The relationship present between a financial institution and that of the deposits it receives from its clients can be seen similar to that of a marriage agreement. One simply cannot work without the other.
As we economists know, financial intermediaries make their profits through the deposits that are made.
It’s a simple marriage agreement you see.
Let us observe from a very simple perspective; a couple meets, courts and falls in love, subsequently both commit to each other and unify themselves in the form of holy matrimony. This union yields the birth of an offspring or two (loans, investments), their offspring are cared and nurtured for as private investment until they are old enough to bear fruit of hard labor and become a mutual return of investment to the union of both man and woman (in this case profit), man and woman live happily ever after till death do them part.
Quite a fairy tale ending wouldn’t you agree? However, that is not usually how these interactions work.

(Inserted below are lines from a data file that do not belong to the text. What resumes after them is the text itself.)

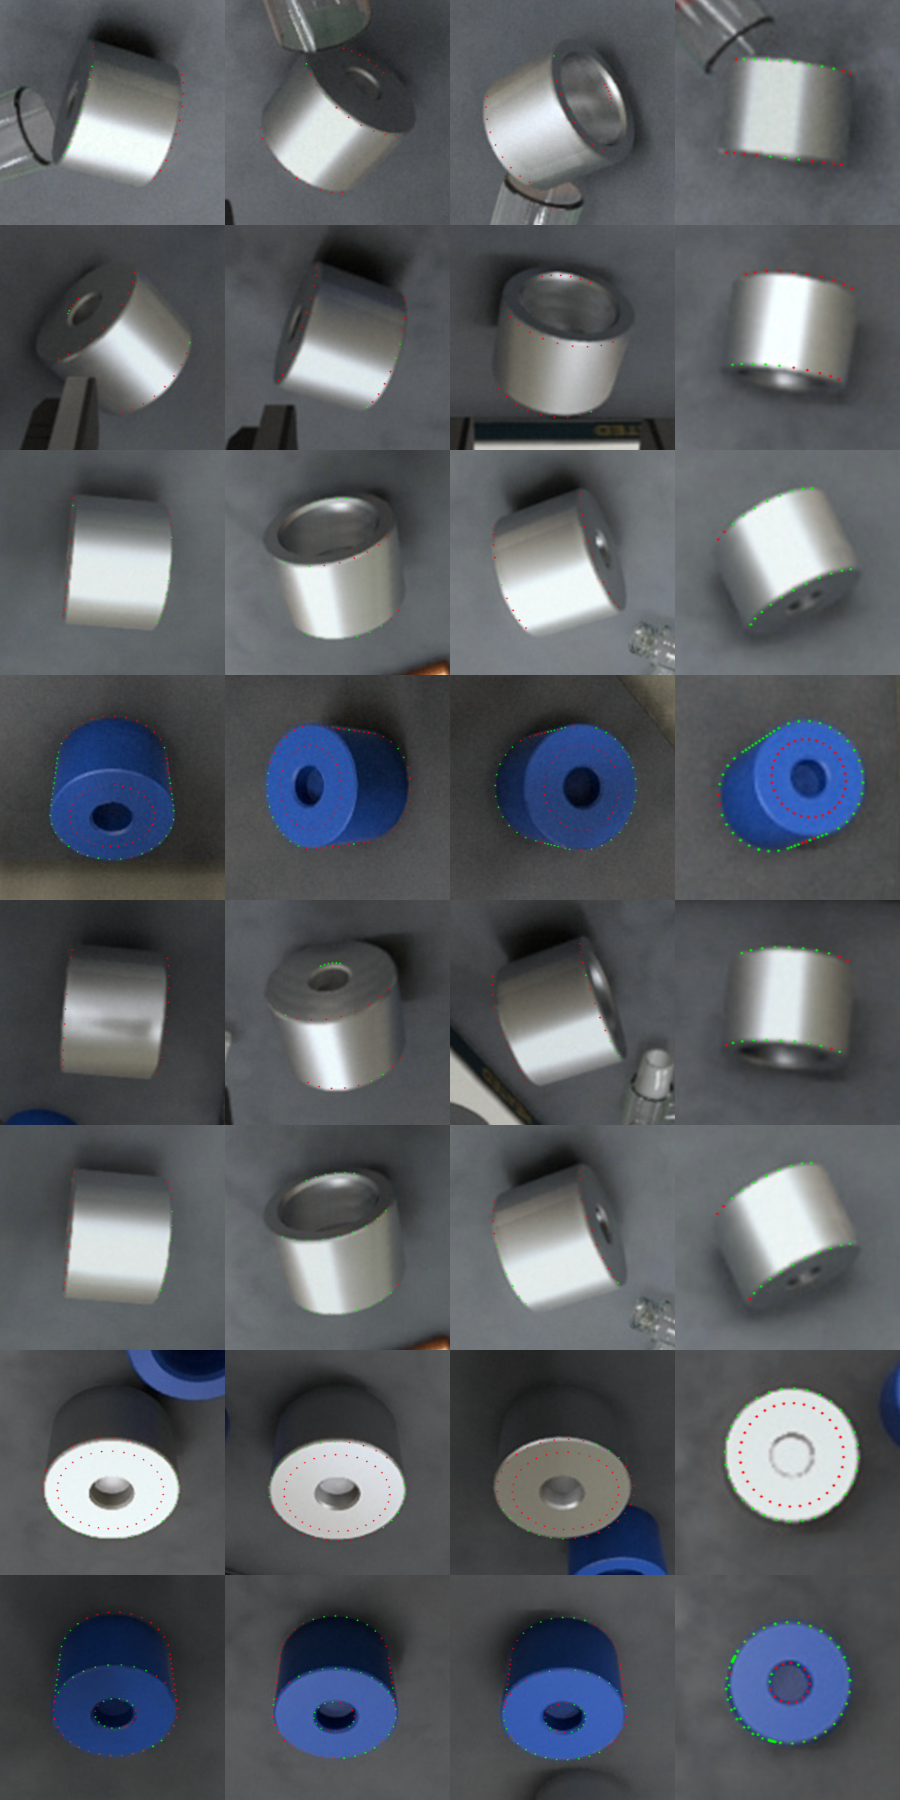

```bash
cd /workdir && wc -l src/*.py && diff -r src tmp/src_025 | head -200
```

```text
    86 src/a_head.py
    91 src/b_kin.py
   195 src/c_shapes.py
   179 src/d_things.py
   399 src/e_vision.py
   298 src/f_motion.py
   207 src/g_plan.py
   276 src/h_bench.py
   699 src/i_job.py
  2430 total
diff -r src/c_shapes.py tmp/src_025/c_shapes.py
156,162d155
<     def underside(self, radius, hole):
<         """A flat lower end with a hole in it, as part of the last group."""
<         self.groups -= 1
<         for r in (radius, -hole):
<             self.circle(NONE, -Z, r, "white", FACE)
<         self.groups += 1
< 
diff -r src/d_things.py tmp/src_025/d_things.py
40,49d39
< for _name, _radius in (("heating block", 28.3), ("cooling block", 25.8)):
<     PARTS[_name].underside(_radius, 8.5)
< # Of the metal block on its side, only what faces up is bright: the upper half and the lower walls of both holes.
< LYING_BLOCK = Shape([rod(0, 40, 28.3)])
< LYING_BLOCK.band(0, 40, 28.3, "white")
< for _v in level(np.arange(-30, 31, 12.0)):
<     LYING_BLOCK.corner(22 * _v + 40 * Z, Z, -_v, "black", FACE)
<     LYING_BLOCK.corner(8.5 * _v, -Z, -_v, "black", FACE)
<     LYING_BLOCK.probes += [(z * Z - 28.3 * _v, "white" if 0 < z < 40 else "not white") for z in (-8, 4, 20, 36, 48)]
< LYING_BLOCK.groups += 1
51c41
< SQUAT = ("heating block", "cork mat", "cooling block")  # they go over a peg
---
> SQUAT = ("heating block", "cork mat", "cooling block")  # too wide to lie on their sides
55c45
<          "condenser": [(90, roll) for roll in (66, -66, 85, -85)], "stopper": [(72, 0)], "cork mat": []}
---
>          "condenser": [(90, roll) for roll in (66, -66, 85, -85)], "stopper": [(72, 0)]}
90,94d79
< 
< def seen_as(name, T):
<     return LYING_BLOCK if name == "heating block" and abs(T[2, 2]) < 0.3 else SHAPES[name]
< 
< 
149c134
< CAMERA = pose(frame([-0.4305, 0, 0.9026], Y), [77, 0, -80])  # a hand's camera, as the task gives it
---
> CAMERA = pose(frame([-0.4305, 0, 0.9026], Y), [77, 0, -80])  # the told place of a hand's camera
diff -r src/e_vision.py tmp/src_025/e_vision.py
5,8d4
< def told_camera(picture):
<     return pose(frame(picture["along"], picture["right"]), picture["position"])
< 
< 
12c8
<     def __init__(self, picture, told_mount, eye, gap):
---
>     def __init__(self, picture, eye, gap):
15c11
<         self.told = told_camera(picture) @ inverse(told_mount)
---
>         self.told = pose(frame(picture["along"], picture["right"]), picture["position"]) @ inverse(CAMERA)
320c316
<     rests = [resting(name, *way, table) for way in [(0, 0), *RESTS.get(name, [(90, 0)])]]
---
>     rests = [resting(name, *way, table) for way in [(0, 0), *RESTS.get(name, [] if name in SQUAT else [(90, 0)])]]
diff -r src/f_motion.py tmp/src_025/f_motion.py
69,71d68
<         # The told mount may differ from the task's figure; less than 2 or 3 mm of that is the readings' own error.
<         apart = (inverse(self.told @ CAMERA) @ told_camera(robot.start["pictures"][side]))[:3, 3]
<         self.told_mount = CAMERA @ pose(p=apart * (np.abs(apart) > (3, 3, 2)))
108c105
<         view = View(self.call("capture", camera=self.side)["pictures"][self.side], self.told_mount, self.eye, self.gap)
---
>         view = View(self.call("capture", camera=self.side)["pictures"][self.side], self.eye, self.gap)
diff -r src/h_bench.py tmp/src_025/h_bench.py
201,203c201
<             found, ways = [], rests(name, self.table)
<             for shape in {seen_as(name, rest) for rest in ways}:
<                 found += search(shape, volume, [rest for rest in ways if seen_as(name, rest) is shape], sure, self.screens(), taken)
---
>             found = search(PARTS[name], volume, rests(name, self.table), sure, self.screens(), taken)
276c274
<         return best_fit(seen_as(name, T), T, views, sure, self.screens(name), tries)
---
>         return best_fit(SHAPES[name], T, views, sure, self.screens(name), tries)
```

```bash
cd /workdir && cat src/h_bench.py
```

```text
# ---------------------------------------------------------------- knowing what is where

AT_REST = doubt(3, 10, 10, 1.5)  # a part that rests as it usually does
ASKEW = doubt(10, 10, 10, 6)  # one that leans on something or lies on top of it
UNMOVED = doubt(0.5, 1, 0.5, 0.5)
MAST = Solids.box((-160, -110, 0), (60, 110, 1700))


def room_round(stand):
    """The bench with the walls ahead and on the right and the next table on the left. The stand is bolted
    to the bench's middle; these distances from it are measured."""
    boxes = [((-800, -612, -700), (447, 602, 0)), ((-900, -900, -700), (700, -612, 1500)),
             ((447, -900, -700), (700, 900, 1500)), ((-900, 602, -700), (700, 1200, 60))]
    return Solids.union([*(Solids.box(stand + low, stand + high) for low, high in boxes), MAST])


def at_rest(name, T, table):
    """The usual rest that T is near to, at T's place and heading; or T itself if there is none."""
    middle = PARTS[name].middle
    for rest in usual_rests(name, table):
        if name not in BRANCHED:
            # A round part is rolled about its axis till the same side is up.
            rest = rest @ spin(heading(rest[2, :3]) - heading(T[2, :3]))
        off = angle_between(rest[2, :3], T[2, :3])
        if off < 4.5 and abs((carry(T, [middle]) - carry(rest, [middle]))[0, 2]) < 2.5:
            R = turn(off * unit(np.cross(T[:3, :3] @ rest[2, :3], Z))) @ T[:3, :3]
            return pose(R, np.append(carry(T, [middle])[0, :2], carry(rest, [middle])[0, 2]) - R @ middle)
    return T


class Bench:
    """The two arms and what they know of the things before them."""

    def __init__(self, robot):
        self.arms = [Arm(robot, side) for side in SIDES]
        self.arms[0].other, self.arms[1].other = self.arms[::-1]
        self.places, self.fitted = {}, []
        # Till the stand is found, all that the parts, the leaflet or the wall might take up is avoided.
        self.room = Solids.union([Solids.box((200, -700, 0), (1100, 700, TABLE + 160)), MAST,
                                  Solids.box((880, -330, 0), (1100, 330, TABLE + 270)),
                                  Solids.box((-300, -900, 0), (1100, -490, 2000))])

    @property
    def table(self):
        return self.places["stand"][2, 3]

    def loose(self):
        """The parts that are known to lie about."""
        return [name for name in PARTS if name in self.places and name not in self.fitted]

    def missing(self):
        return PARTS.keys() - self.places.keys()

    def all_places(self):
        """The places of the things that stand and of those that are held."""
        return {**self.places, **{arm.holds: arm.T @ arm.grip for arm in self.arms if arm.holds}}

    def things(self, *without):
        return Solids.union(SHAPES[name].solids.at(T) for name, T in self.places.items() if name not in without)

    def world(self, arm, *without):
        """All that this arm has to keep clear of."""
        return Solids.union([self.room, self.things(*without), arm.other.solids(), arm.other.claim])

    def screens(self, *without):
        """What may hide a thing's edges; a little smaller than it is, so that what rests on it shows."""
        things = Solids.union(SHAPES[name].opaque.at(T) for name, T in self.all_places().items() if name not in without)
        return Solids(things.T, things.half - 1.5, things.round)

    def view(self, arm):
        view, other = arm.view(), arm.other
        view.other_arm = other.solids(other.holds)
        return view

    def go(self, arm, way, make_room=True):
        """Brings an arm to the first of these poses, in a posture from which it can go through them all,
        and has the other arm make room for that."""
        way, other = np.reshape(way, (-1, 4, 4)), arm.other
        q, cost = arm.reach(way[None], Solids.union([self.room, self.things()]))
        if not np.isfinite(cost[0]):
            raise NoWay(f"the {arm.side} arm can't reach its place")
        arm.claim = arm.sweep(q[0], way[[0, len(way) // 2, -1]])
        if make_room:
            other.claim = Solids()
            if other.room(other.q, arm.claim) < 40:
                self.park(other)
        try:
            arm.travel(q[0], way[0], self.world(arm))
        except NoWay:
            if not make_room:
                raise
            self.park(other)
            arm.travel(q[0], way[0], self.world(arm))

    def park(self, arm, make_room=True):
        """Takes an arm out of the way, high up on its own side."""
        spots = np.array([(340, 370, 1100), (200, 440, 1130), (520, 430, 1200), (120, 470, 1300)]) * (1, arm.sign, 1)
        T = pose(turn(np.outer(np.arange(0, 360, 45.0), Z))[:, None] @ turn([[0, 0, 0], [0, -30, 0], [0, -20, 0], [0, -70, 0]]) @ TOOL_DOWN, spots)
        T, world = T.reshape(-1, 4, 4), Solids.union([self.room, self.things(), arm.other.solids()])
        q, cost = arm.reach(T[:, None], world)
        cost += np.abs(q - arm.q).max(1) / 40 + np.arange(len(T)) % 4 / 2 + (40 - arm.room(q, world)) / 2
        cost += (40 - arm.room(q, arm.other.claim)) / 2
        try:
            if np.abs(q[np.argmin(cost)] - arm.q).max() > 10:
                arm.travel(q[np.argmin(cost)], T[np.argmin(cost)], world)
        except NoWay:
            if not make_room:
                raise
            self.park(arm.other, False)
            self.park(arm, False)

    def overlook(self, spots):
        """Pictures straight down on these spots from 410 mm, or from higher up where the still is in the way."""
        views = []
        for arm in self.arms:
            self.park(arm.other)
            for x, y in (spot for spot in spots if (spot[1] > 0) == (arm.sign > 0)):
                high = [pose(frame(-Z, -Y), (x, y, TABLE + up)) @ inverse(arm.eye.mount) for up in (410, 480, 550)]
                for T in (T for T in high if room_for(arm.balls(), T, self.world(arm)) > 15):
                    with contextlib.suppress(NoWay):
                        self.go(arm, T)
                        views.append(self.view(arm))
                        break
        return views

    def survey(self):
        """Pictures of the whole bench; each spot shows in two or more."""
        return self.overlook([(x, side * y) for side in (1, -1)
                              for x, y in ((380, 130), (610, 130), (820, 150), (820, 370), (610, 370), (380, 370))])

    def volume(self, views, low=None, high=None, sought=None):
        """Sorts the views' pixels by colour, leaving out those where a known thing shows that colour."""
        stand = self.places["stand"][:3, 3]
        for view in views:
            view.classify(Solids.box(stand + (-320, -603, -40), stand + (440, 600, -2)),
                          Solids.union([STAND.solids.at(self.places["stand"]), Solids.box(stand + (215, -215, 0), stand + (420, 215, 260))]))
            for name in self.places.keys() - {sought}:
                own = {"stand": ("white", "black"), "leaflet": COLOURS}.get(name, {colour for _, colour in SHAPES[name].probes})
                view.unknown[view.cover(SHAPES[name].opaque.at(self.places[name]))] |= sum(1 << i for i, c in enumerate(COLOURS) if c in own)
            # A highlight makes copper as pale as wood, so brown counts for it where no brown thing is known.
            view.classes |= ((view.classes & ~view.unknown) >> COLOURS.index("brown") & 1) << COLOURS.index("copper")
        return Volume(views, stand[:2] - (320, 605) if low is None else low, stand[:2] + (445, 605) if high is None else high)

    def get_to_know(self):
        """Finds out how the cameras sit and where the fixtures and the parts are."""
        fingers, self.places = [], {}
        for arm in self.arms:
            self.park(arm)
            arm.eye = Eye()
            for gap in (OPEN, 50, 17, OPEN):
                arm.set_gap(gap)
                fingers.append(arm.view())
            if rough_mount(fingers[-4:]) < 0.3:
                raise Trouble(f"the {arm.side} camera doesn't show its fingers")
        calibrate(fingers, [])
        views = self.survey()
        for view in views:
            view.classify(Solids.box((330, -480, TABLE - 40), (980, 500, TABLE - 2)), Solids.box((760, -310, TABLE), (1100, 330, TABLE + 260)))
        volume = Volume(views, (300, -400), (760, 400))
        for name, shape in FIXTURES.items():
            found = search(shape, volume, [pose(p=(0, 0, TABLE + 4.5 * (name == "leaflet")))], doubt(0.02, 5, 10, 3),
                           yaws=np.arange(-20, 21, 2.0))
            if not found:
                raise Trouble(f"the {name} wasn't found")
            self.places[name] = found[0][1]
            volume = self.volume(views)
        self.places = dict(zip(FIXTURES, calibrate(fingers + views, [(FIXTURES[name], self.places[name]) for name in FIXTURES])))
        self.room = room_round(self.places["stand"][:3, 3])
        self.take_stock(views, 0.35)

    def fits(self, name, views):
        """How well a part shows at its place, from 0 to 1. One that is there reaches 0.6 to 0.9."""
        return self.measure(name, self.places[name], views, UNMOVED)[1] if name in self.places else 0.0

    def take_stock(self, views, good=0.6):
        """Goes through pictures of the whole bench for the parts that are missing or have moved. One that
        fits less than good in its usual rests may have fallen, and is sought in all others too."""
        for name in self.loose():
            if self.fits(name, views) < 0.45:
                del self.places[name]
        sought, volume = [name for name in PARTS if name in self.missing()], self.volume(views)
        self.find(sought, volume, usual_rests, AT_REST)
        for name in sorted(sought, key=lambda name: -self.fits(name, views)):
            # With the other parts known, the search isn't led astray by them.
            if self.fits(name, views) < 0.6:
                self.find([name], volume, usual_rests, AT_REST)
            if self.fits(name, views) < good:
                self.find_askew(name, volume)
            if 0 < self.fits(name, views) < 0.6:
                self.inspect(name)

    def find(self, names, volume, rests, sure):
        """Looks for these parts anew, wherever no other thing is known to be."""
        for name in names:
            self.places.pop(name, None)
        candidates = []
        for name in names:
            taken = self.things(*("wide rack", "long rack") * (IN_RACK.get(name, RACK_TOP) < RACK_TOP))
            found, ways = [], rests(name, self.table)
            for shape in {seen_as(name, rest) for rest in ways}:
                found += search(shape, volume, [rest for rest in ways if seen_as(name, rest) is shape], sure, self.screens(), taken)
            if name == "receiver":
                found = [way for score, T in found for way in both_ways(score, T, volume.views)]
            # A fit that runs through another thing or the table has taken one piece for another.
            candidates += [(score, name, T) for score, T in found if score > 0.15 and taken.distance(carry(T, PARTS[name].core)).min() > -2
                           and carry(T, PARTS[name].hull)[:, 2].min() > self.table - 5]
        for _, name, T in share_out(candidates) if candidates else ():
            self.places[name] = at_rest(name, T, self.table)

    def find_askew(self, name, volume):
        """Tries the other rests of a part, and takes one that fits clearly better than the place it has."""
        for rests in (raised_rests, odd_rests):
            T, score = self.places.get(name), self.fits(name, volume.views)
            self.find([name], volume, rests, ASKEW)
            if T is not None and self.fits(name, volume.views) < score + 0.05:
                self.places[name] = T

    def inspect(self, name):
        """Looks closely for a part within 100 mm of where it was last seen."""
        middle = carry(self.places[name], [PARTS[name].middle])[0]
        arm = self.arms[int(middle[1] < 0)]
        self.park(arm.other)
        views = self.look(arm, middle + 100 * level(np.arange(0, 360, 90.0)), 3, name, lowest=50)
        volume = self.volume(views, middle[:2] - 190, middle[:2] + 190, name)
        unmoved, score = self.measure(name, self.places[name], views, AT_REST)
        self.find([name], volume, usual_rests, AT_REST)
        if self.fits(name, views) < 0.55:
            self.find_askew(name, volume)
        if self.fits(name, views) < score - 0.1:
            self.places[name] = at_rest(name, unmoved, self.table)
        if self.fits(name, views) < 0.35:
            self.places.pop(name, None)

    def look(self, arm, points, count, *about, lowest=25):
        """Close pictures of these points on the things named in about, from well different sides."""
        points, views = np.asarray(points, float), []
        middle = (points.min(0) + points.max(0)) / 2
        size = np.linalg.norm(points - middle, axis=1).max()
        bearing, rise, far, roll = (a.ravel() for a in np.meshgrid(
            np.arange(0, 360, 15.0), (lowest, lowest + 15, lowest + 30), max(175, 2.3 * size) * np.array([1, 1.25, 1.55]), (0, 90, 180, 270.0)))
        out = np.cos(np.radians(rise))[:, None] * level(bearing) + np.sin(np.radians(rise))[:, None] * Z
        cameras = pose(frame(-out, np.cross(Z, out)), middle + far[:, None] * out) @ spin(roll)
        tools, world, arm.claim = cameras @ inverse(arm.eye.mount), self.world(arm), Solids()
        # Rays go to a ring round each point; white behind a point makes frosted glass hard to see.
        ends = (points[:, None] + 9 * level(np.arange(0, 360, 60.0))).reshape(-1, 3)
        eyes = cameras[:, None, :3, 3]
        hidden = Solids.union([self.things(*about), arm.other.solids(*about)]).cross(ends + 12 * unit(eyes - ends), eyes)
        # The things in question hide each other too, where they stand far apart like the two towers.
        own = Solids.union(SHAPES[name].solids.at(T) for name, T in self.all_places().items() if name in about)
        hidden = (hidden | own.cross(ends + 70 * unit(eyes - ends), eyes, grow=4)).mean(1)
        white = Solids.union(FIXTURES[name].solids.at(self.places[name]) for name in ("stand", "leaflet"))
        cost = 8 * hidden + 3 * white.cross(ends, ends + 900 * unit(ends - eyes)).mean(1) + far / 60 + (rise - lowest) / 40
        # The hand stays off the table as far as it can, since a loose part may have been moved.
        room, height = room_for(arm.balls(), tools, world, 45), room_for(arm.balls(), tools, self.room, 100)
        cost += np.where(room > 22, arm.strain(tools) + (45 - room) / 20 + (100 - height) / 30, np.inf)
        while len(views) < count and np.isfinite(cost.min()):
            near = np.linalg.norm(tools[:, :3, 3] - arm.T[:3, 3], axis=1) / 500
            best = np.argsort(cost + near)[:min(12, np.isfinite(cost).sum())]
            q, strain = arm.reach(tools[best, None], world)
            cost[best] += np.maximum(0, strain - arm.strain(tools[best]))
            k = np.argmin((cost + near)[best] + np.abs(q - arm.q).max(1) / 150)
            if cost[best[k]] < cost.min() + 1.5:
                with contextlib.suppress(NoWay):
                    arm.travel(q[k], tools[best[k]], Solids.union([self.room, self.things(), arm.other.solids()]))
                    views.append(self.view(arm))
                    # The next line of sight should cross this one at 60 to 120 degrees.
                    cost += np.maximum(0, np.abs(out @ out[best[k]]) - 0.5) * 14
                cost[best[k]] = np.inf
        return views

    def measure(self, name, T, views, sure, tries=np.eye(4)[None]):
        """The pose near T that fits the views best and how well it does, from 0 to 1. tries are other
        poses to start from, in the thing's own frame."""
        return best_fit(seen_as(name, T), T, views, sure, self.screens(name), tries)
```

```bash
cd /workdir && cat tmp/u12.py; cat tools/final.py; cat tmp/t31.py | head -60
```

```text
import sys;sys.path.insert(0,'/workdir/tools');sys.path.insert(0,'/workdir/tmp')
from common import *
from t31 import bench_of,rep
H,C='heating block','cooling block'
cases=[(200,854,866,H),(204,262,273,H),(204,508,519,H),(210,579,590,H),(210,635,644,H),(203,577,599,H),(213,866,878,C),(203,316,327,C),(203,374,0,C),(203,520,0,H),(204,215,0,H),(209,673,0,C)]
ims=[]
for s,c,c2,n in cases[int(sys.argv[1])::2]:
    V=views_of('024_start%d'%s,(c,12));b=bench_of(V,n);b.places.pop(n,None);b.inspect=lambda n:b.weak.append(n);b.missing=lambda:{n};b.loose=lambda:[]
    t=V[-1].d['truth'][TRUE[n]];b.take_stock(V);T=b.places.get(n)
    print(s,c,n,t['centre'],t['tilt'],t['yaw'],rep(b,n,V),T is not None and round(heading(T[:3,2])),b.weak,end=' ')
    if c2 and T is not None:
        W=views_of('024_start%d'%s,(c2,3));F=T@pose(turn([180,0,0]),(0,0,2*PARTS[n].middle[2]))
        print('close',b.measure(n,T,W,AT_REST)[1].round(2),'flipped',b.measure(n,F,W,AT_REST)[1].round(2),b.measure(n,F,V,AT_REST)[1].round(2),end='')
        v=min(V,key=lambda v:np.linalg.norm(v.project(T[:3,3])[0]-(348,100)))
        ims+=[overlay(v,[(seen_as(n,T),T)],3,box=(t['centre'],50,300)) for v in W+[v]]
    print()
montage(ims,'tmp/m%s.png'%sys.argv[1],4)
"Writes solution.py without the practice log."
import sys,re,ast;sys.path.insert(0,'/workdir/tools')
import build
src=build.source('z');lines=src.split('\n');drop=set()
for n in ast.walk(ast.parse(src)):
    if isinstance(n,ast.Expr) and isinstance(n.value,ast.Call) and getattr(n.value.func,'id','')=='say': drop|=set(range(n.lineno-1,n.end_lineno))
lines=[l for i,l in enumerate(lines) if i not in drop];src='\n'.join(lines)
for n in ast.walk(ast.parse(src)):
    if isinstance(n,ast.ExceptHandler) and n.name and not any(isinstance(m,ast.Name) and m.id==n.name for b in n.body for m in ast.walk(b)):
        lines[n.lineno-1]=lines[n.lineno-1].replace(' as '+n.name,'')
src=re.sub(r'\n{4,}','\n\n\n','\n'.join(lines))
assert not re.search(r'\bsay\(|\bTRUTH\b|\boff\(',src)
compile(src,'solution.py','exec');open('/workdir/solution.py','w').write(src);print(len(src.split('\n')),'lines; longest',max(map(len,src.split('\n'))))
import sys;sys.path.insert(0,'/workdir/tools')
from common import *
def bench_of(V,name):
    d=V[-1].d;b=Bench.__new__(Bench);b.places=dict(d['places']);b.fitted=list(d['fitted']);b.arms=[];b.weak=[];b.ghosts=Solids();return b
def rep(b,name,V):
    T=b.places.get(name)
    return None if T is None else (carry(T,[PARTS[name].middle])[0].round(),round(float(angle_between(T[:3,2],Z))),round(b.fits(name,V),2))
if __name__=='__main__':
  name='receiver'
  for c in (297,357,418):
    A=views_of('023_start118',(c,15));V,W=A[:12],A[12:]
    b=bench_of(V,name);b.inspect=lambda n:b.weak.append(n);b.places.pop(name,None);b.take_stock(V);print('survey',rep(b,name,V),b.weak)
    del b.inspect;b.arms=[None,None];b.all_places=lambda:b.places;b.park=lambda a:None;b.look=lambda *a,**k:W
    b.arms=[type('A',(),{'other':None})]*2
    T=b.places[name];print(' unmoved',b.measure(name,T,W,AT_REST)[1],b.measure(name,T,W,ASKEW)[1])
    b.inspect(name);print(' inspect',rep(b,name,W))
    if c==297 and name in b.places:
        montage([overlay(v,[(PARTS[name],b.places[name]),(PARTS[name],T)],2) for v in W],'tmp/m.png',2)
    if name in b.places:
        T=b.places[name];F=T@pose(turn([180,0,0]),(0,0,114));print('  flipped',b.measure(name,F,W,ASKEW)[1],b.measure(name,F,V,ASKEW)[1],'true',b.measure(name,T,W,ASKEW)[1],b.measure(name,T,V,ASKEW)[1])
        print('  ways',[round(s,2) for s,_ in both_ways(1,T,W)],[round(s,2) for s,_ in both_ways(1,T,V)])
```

In reality the tango which occurs between financial intermediaries and deposits made by clients is not as simple. Yes—both agree on how deposits and transactions must be carried out. Yes— both want the best return on their investment; both want a stable relationship where fruition with respect to investment is in the interest of both parties; and finally, yes—both parties would rather they not have to look far for their continual existence as a single entity. As you can see, a financial intermediary bases somewhat of its existence on the deposits it receives as this gives it transaction capabilities. Similarly, depositors require financial intermediaries as a secure way of handling their wealth with a sense of security.
But as in the most classic of love stories, questions such as the following persist, “is this the real deal?”, “what if?”, and just like that before any matrimonial bliss is entered, both parties have to be assured that their interests going in are rightfully protected. In this case, I talk of the importance of a pre-nuptial agreement (‘Pre-Nup’) as deposit insurance. You would literally not want to give your life to someone without some sort of back-up or collateral just in case of a defunct. This is why the importance of a deposit insurance cannot be downplayed. A deposit insurance gives both parties a safety net; in both instances the financial intermediary will be able to pay off its depositors; as a result, depositors will not be left without any form of compensation in case of a defunct by any financial intermediary due to a bad investment.
So the question is, why is there mutual love between these two? Deposit insurance—that’s why. No one goes into any contractual agreement in this day and age without some sort of collateral.